Hamish More

Personal information
- Full name: Hamish Keith More
- Born: 30 May 1940 Abbeyhill, Edinburgh, Scotland
- Died: 2 January 2022 (aged 81) Edinburgh, Scotland
- Batting: Right-handed
- Role: Wicketkeeper-batsman

Domestic team information
- 1966–1980: Scotland

Career statistics
| Competition | First-class | List A |
| Matches | 18 | 3 |
| Runs scored | 639 | 32 |
| Batting average | 18.79 | 32.00 |
| 100s/50s | 0/2 | 0/0 |
| Top score | 89 | 16* |
| Catches/stumpings | 30/2 | 0/– |
- Source: ESPNcricinfo, 4 March 2017

= Hamish More =

Scottish cricketer (1940–2022)

Hamish Keith More (30 May 1940 – 2 January 2022) was a Scottish cricketer who represented Scotland in first-class cricket from 1966 to 1976 and in List A cricket in 1980.

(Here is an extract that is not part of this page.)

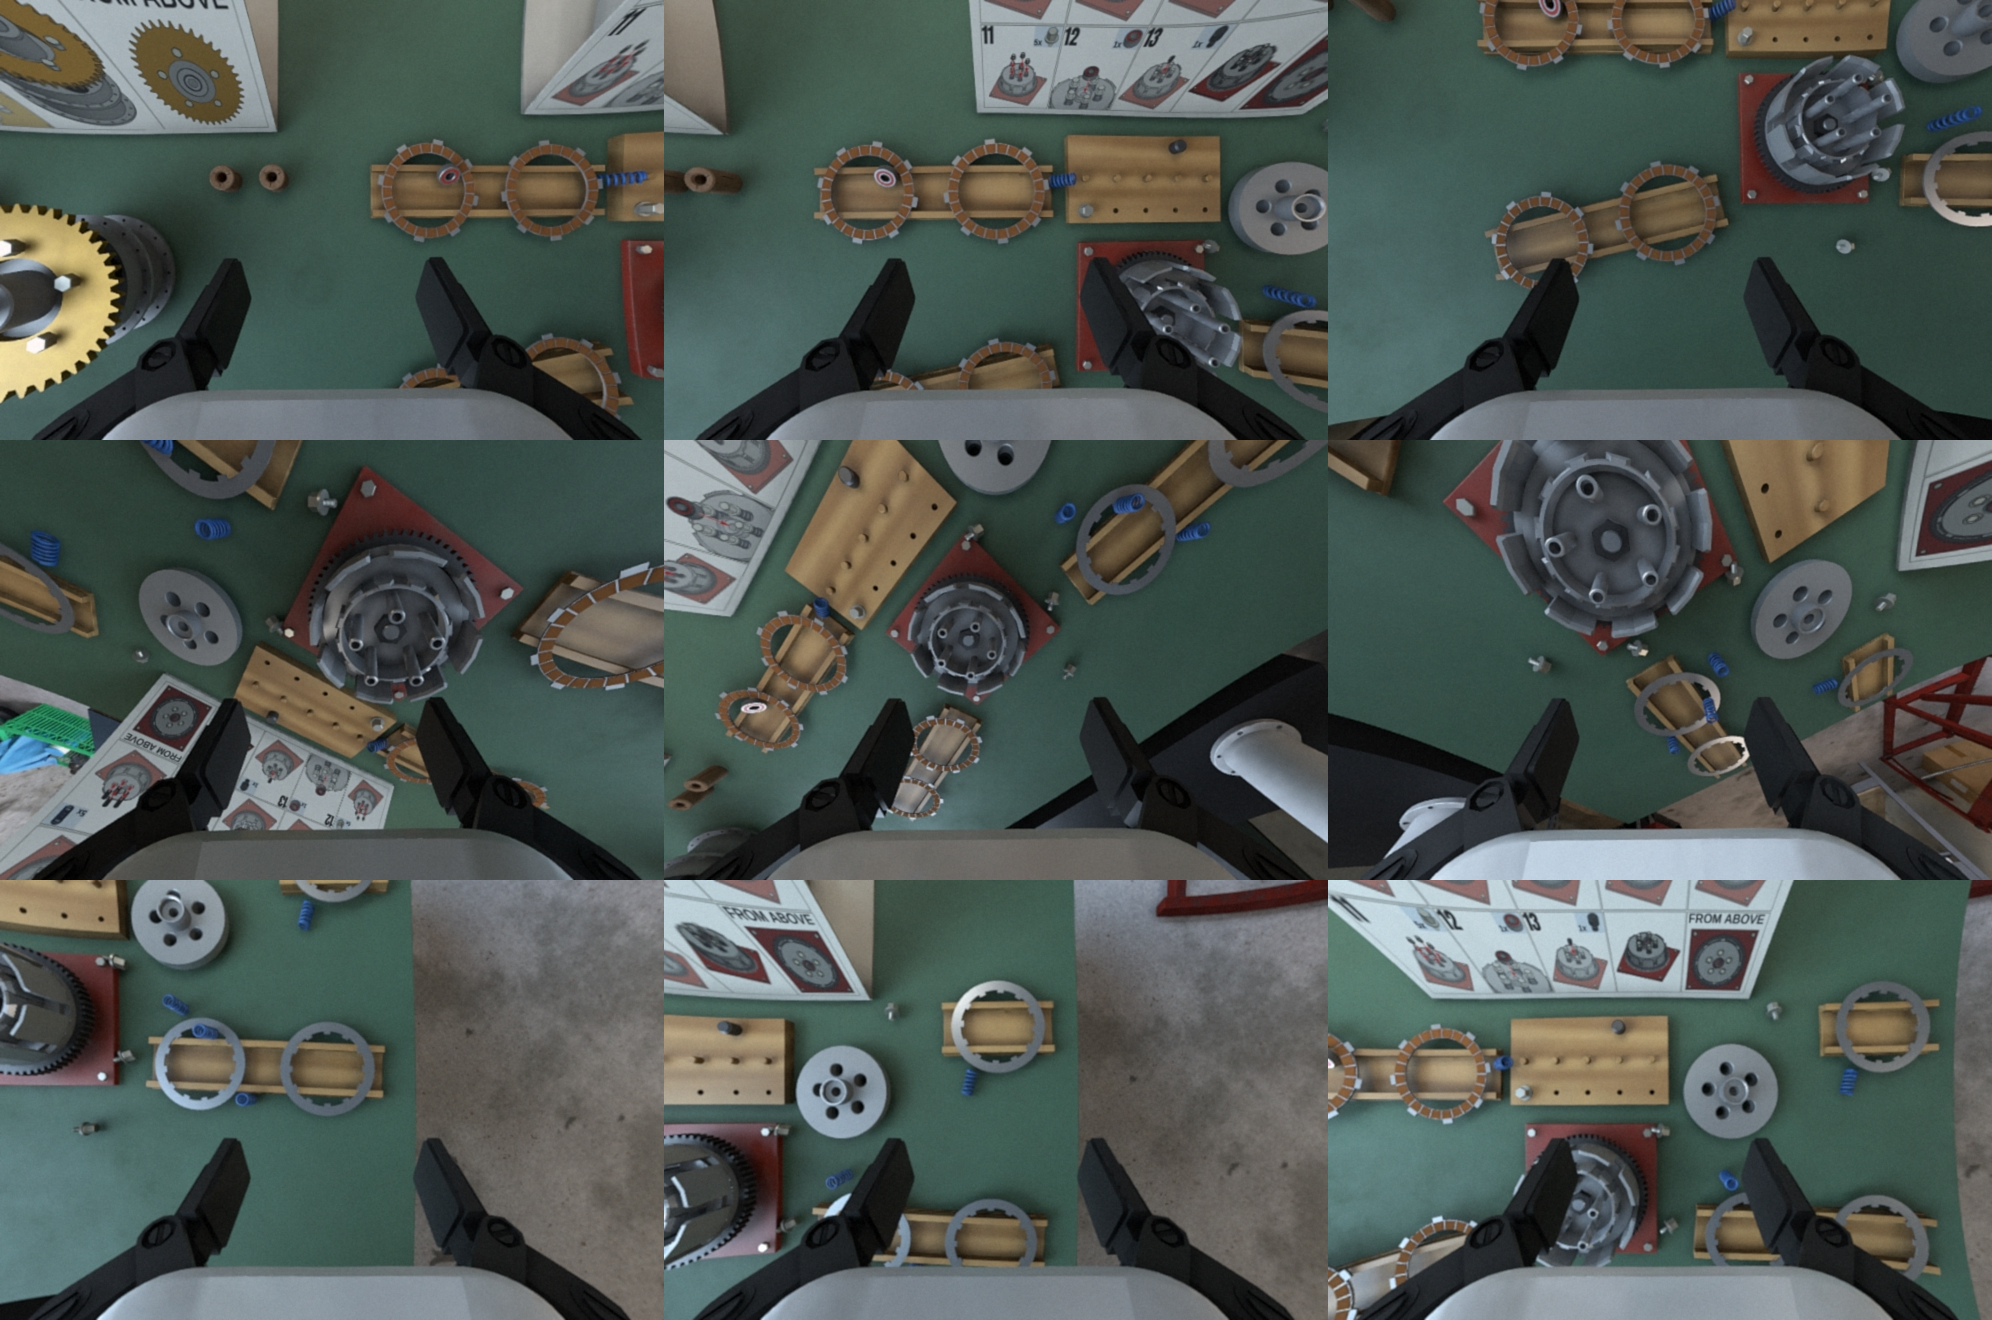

More was born in Edinburgh and educated at George Heriot's School. A right-handed batsman and wicket-keeper, he made his highest first-class score against Surrey in 1969, when he opened the second innings and scored 89 out of a team total of 166. Against the touring Pakistan national team in 1971 he set a Scottish catching record that still stands when he took seven catches in the match, six of them off the spin bowling of Jimmy Allan.

More toured Bangladesh with MCC in 1978–79. In all, he played more than 350 games for MCC. After retiring from league cricket at the age of 53 he played midweek and Sunday matches for various teams till his seventies.

More had a son and a daughter. He died in Edinburgh on 2 January 2022, at the age of 81.